La presse étrangère ironise sur la polémique autour du hijab de sport

Pour la presse anglo-saxonne, le débat suscité par le "hijab de running" de Decathlon est symptomatique d'une crispation française sur la tenue vestimentaire des femmes musulmanes.

Le Washington Post ne s’est pas privé de se moquer de nous. « Un hijab pour faire son footing ? Apparemment, en France, c’est un scandale », a titré le quotidien américain le mardi 26 février. La veille, une polémique nationale éclatait suite à l’annonce de la commercialisation par Decathlon d’un« hijab de running » pour permettre aux femmes musulmanes de courir avec un voile adapté. S’en est suivi un déferlement de réactions scandalisées voire haineuse sur les réseaux sociaux.

Une polémique devenue nationale et même politique, ironise James McAuley, le correspondant à Paris du journal : « Une affaire d’État, les hauts responsables français prenant une pause dans leur gestion des crises politiques afin de gérer ce vêtement prétendument offensant ». 

« Les vêtements que les femmes musulmanes choisissent de porter sont un sujet à polémiques en France »

Une affaire qui fait écho à la polémique autour du « burkini » en 2016, comme le rappelle l’article du Washington Post, mais aussi le quotidien britannique The Guardian. Le maire de Nice, Christian Estrosi, avait interdit le port du burkini sur les plages de la ville, avant que le Conseil d’Etat ne considère cette interdiction comme illégale. Mais l’affaire avait suscité un large débat de société en France, dont s’était déjà emparé la presse étrangère, dont le Guardian.

Une tendance à se crisper autour des tenues vestimentaires des femmes musulmanes, que le Washington Post estime typiquement française : « Une fois de plus, les choix vestimentaires des femmes musulmanes font tout un drame en France », soupire le journaliste. L’article se clôt par l’évocation de la polémique en 2018 autour de la tenue vestimentaire de Maryam Pougetoux. Cette représentante du syndicat étudiant Unef avait été largement critiquée parce qu’elle portait le hijab lors d’une interview sur le service public. « Le journal satirique Charlie Hebdo l’avait représentée en singe sur sa Une », dénonce le journaliste du Washington Post.

Deux visions différentes de la laïcité

Le Guardian et le Washington Post rappellent les lois récentes sur le voile en France. « En 2004, la France a interdit le port du hijab dans les écoles publiques, et en 2010, elle est devenue le premier pays européen à interdire la burqa [voile intégral, ndlr] », explique à ses lecteurs James McAuley, le correspondant du Washington Post.

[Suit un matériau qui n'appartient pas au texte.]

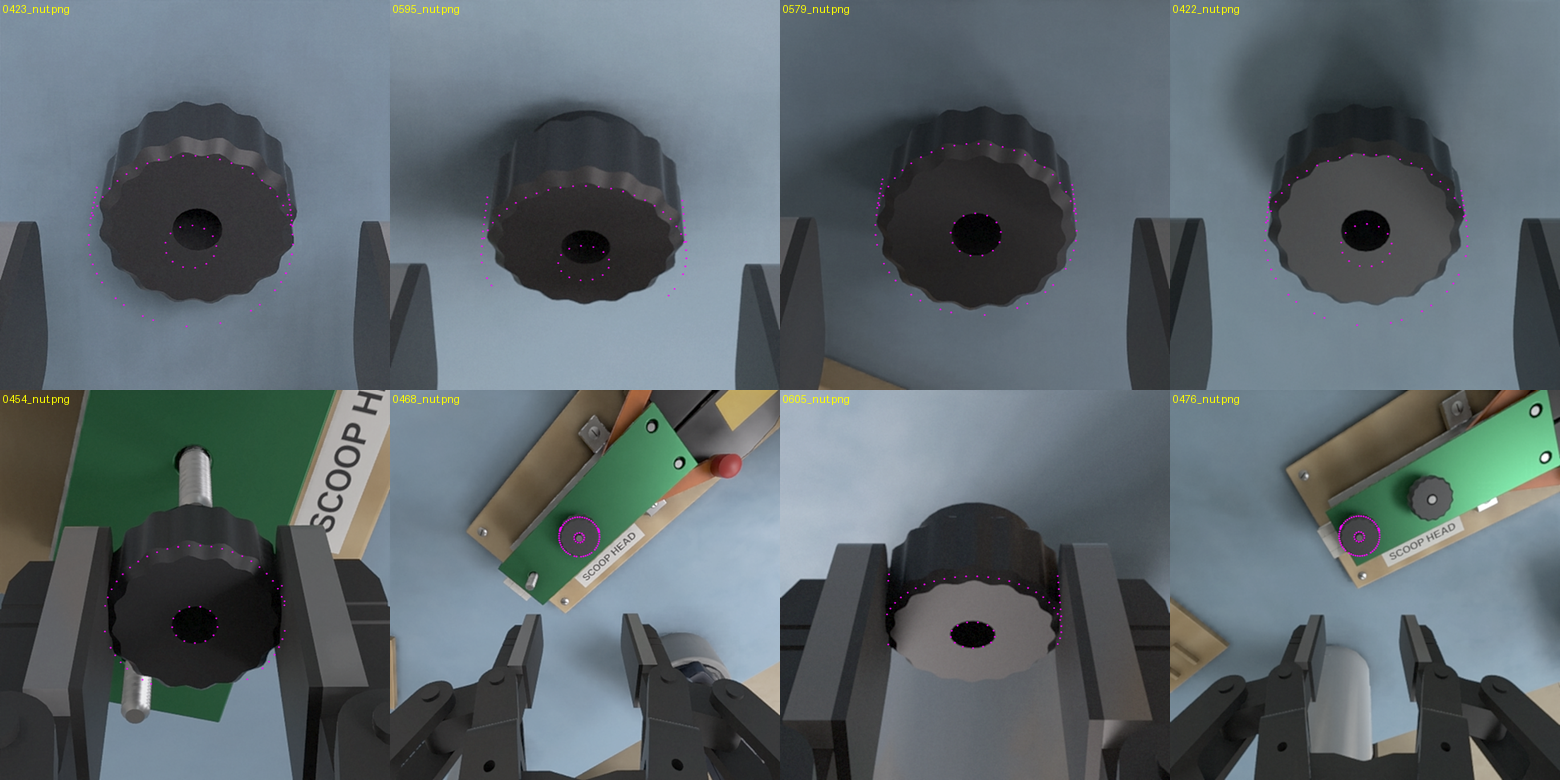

Avant d’ironiser à nouveau sur la société française, « officiellement laïque — qui interdit tout signe et symbole religieux dans la vie publique – à l’exception, bien sûr, des crèches et des sapins de Noël qui décorent les mairies en hiver ». 

Un monde semble en effet séparer les visions française et anglo‐saxonne de la laïcité. Alors que la nôtre est basée sur une séparation stricte entre l’Etat et le religieux, en Angleterre, et surtout aux Etats‐Unis, elle est beaucoup plus souple. Une différence qui s’est illustrée notamment lors de la cérémonie des Oscars, dimanche soir. La marque de sport Nike y a diffusé une publicité remarquée, intitulée « Dream Crazier » (« Rêvez avec plus de folie »). Ce spot retrace le parcours hors‐norme de plusieurs sportives, dont l’escrimeuse Ibtihaj Muhammad, la première athlète américaine à avoir participé aux Jeux olympiques avec un hijab, en 2016 à Rio. Le tout narré par Serena Williams, dont la combinaison noire à Roland Garros avait été décriée, rappelle le Washington Post.